November 2, 2020

Qilong Fu

Qilong Fu

Interpreting Sedimentary Rocks and Characterizing Hydrocarbon Reserves

Pennsylvanian Strawn

Photomicrograph showing moldic pores partially filled with dolomite cement. The sample is from Pennsylvanian Strawn limestone in King County, northcentral Texas.

The sedimentary rocks that cover most of the Earth’s surface act as a history book of our planet's past life. As a sedimentologist, I work to interpret rock history and characterize hydrocarbon reservoirs as part of the State of Texas Advanced Resources Recovery (STARR) program.

Oil and gas are trapped predominantly in carbonate and siliciclastic rocks, two major types of sedimentary rocks, and the ultimate recovery of these hydrocarbons depends largely on our understanding of the reservoir rocks and innovative technology. My current research is focused on reservoirs rocks in the Permian Basin region and projects including carbonate reservoirs in the Eastern Shelf and Wolfcamp–Cline shales in the Midland Basin.

My work involves integrating core data, well logs, and accessible outcrops to better understand the impact of depositional facies and cycles, diagenetic alteration, and other factors on reservoir quality such as reservoir heterogeneity, pore networks, and permeability. I am also interested in extracting paleoenvironmental (paleoclimatic, paleoceanographic, and paleoecological) information recorded in sedimentary rocks and exploring the scientific significance of that information.


Alex Bump

Alex Bump

Adapting Oil Industry Exploration for Carbon Capture and Storage

The birth of the oil industry in the 1850's set the world on a new course. Oil provided the energy to free the vast majority of people from agriculture, setting the stage for a flowering of invention, an explosion of population, and the creation of the Information Age.  For a century and a half, oil explorers (myself included), have honed their craft, metaphorically peeling back the skin of the Earth to reveal what lies beneath. We’ve succeeded spectacularly, but there is a dark side to that success: Climate change, driven in large part by CO2 released from burning fossil fuels. 

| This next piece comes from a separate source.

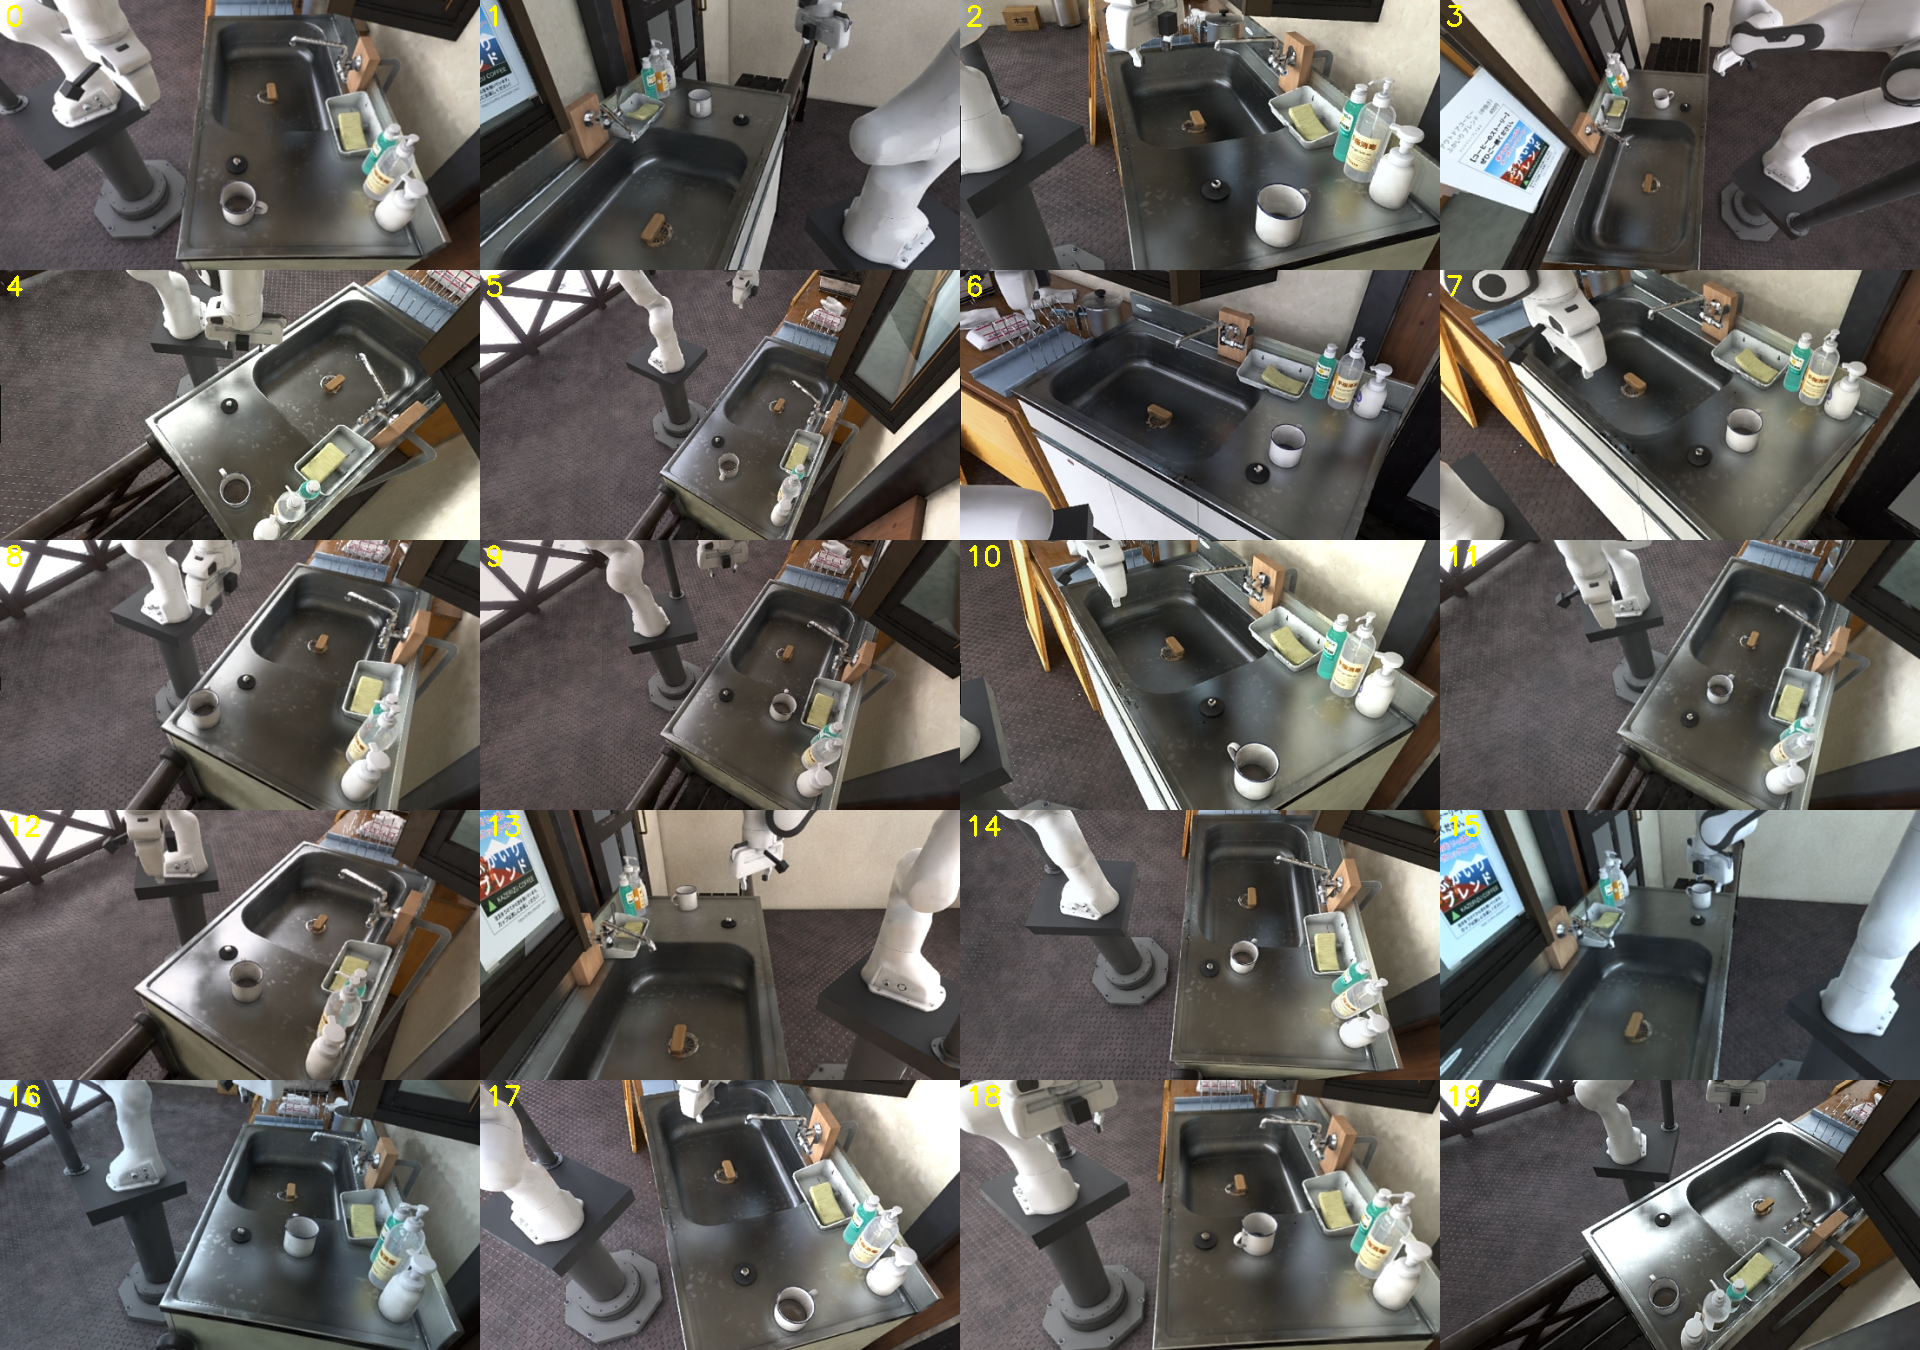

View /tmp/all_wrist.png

Today, we face the dual challenge of continuing to power the world economy while mitigating the worst effects of climate change. One way to do this is to capture CO2 released from large industrial point sources and store it deep underground, using the same reservoirs and seals that have trapped oil and gas throughout geologic time. Doing this is straightforward; doing it optimally and economically is not. I and my colleagues in the Gulf Coast Carbon Center are working to adapt the proven approaches of the oil industry to the new job of finding, de-risking, and monitoring carbon storage sites for the global transition to a new age of clean energy.

geologic cross-section

North-South geologic cross-section from roughly Dallas (left) to the deepwater Gulf of Mexico (right). Colored sections show sedimentary rocks by age, with mobile salt in pink. The swath of brighter colors near the top shows the depth window available for storing super-critical CO2 using the same reservoirs and seals proven by oil and gas production.